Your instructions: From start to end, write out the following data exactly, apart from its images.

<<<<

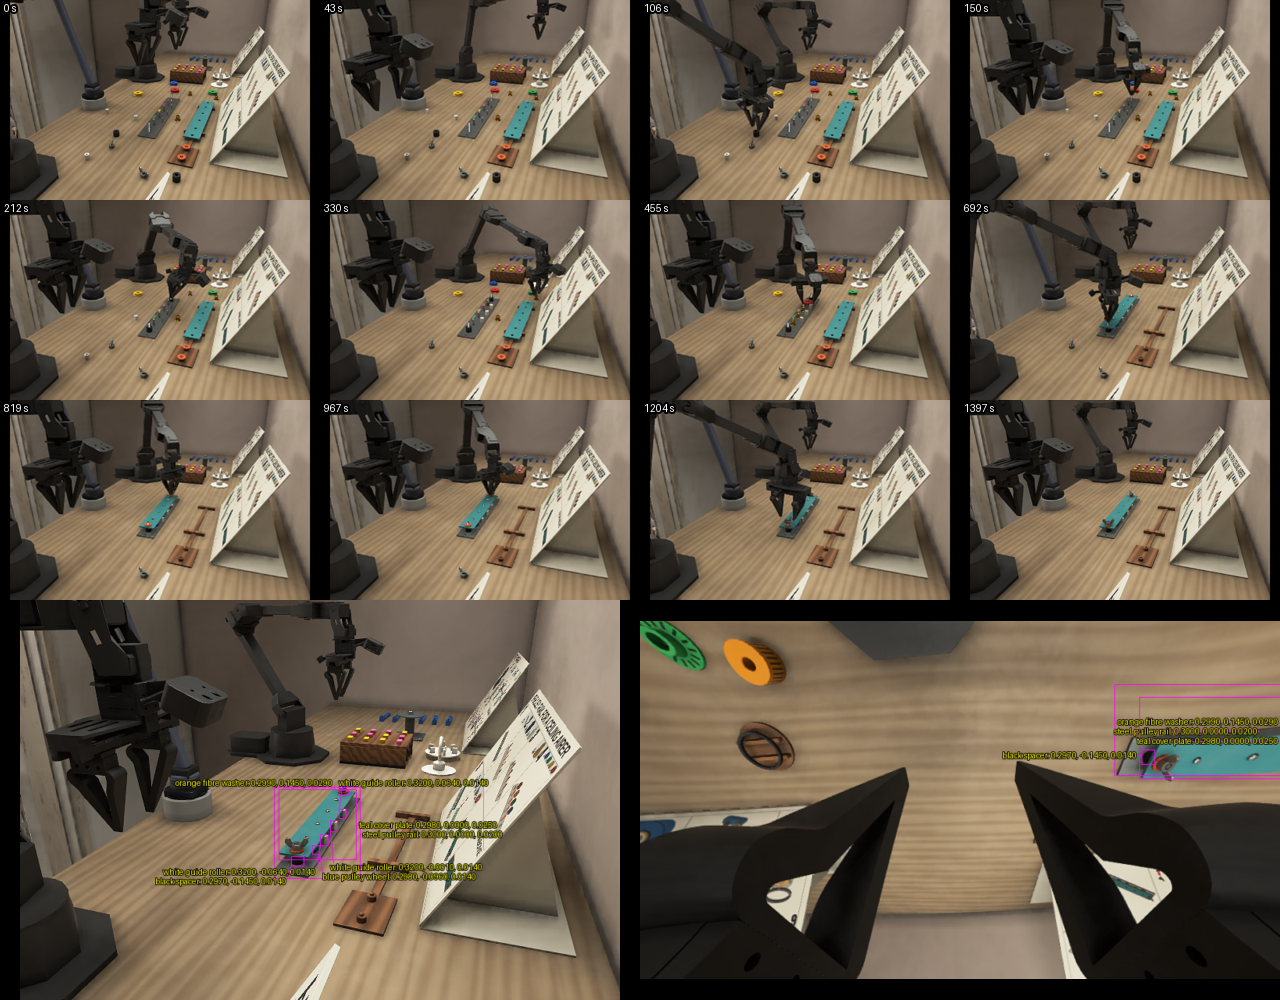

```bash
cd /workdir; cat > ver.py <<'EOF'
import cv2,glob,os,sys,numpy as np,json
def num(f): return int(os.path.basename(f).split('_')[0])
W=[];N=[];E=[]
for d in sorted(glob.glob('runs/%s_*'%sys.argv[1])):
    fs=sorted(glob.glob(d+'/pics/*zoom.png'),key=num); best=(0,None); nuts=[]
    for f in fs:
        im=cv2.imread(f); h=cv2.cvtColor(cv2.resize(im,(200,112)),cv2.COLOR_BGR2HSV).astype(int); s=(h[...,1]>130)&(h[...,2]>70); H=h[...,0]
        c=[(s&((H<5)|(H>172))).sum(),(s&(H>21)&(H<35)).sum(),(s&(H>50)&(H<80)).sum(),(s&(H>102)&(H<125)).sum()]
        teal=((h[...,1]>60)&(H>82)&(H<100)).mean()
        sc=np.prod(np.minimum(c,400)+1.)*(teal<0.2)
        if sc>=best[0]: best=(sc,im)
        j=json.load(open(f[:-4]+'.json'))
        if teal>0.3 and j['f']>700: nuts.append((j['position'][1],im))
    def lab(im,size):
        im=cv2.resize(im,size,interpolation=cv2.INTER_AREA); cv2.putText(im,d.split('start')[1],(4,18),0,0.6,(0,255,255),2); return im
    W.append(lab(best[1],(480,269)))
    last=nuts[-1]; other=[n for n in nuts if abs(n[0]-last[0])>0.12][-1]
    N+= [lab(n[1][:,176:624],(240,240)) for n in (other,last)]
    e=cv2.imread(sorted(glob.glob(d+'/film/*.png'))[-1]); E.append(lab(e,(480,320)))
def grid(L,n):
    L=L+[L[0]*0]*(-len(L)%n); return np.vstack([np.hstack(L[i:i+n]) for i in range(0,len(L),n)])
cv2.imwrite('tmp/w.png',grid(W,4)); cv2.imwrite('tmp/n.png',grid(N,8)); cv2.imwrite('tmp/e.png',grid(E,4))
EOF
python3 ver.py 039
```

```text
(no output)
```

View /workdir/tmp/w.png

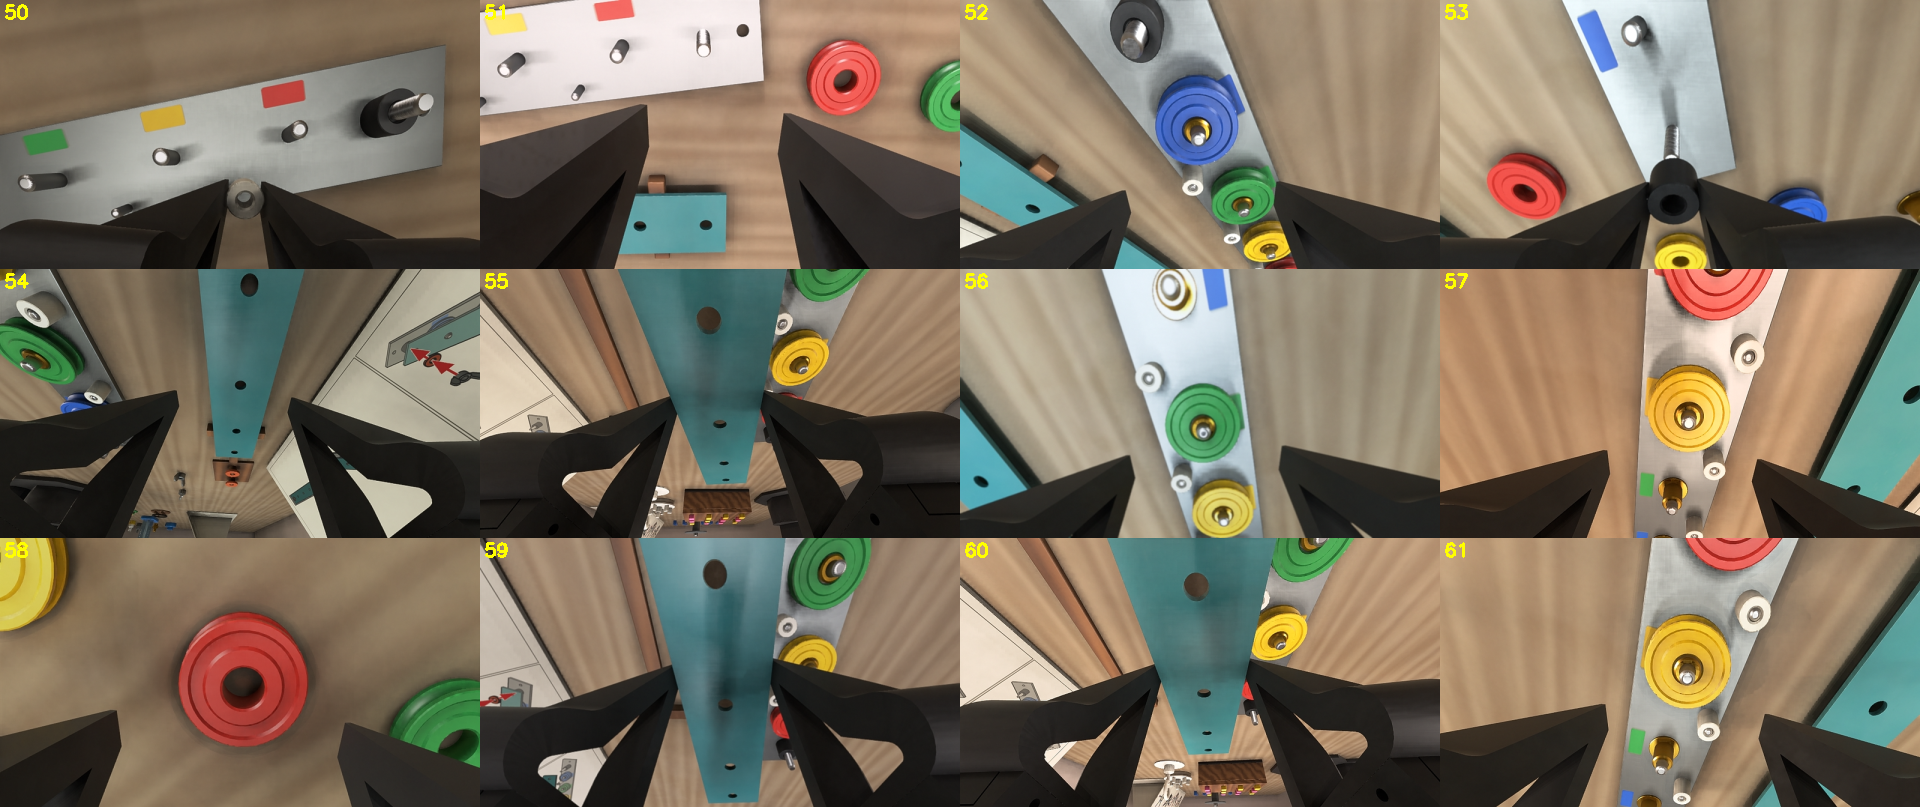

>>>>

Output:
```bash
cd /workdir; cat > ver.py <<'EOF'
import cv2,glob,os,sys,numpy as np,json
def num(f): return int(os.path.basename(f).split('_')[0])
W=[];N=[];E=[]
for d in sorted(glob.glob('runs/%s_*'%sys.argv[1])):
    fs=sorted(glob.glob(d+'/pics/*zoom.png'),key=num); best=(0,None); nuts=[]
    for f in fs:
        im=cv2.imread(f); h=cv2.cvtColor(cv2.resize(im,(200,112)),cv2.COLOR_BGR2HSV).astype(int); s=(h[...,1]>130)&(h[...,2]>70); H=h[...,0]
        c=[(s&((H<5)|(H>172))).sum(),(s&(H>21)&(H<35)).sum(),(s&(H>50)&(H<80)).sum(),(s&(H>102)&(H<125)).sum()]
        teal=((h[...,1]>60)&(H>82)&(H<100)).mean()
        sc=np.prod(np.minimum(c,400)+1.)*(teal<0.2)
        if sc>=best[0]: best=(sc,im)
        j=json.load(open(f[:-4]+'.json'))
        if teal>0.3 and j['f']>700: nuts.append((j['position'][1],im))
    def lab(im,size):
        im=cv2.resize(im,size,interpolation=cv2.INTER_AREA); cv2.putText(im,d.split('start')[1],(4,18),0,0.6,(0,255,255),2); return im
    W.append(lab(best[1],(480,269)))
    last=nuts[-1]; other=[n for n in nuts if abs(n[0]-last[0])>0.12][-1]
    N+= [lab(n[1][:,176:624],(240,240)) for n in (other,last)]
    e=cv2.imread(sorted(glob.glob(d+'/film/*.png'))[-1]); E.append(lab(e,(480,320)))
def grid(L,n):
    L=L+[L[0]*0]*(-len(L)%n); return np.vstack([np.hstack(L[i:i+n]) for i in range(0,len(L),n)])
cv2.imwrite('tmp/w.png',grid(W,4)); cv2.imwrite('tmp/n.png',grid(N,8)); cv2.imwrite('tmp/e.png',grid(E,4))
EOF
python3 ver.py 039
```

```text
(no output)
```

View /workdir/tmp/w.png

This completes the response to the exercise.